For my part, I wished that Jill hadn't been a participant in the ribbing. She was hanging on Andy's arm for most of the evening. As far as I knew, she never actually said anything to Tommy, but she certainly joined in the laughter with Andy and his friends. At one point, I met her in the hallway leading to the boys' and girls' rooms, and asked her if she would please knock it off. She just rolled her eyes at me, as if she couldn't believe what a wuss I'd turned into.
The music was fun; I didn't know anything about disco, and with good reason. But there was some good disco — mostly the Village People — and the other tunes included some great rockers like Springsteen and Bob Seeger. Tanya was pretty much my constant dance partner. When she got up to dance with Sammy or Rabbit or Tommy, I just sat at the table and looked around. I wasn't about to dance with my sister, hottie or not, and I wasn't about to ask Cammie. The only other girl I danced with, in fact, was Margie, who came by to thank all of us for dressing up so "festively."
Margie wasn't my only other dance partner, though; it's just that I found hard to think of the third one as a "girl." As the party began nearing its scheduled conclusion, Margie stopped by the table one last time to ask if any of us knew Rachel Carter. We all looked blankly at each other, and then shrugged our shoulders and told her we didn't.

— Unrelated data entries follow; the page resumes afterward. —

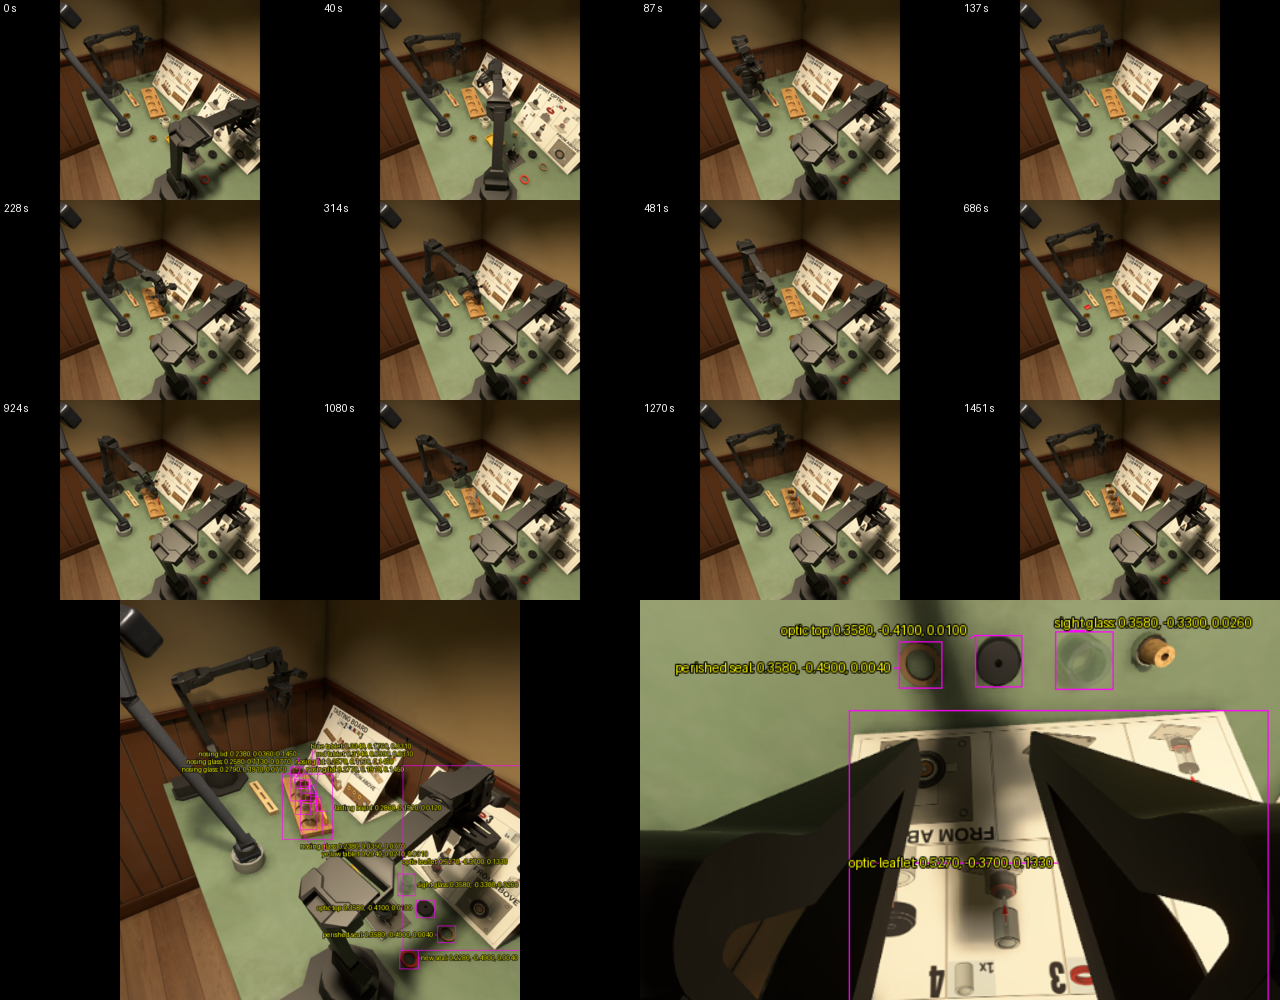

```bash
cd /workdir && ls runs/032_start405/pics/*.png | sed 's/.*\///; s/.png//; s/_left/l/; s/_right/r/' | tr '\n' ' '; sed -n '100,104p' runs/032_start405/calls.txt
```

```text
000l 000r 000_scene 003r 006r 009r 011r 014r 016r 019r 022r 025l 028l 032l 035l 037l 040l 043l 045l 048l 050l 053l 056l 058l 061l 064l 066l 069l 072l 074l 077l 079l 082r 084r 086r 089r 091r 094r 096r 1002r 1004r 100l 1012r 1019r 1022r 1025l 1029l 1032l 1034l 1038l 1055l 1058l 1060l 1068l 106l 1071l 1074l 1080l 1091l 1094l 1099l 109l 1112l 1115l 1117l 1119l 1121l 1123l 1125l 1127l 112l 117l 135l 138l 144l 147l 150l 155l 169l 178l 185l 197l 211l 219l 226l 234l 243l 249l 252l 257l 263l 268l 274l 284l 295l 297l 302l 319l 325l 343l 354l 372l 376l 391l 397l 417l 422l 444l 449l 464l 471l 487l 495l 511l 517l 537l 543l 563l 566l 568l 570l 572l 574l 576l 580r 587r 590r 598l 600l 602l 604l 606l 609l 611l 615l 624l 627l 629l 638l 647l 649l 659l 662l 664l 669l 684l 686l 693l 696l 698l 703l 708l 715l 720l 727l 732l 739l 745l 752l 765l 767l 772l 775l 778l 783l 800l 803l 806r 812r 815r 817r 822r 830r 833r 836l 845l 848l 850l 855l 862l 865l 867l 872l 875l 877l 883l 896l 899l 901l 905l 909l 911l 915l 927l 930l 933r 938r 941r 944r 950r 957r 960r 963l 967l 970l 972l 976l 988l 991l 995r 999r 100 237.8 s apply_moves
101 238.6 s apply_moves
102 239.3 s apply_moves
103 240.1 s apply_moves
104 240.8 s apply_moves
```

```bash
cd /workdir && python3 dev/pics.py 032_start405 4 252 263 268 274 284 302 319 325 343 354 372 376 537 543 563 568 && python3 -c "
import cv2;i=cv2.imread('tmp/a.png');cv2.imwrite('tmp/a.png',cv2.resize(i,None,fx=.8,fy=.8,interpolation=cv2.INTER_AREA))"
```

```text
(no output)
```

"Wait a minute," Rabbit said as Margie was about to leave to try the next table. "You mean Ms. Carter who works in the office?"
"Yes," Margie said eagerly. She followed Rabbit's gaze to me, where everyone else at the table was now looking, and raised her eyebrows.
"Yeah, um, I do," I said sheepishly. "I know her. I mean, sort of. I'm sorry. I just think of her as Ms. Carter. Why?"
"She's one of the faculty chaperones," Margie said.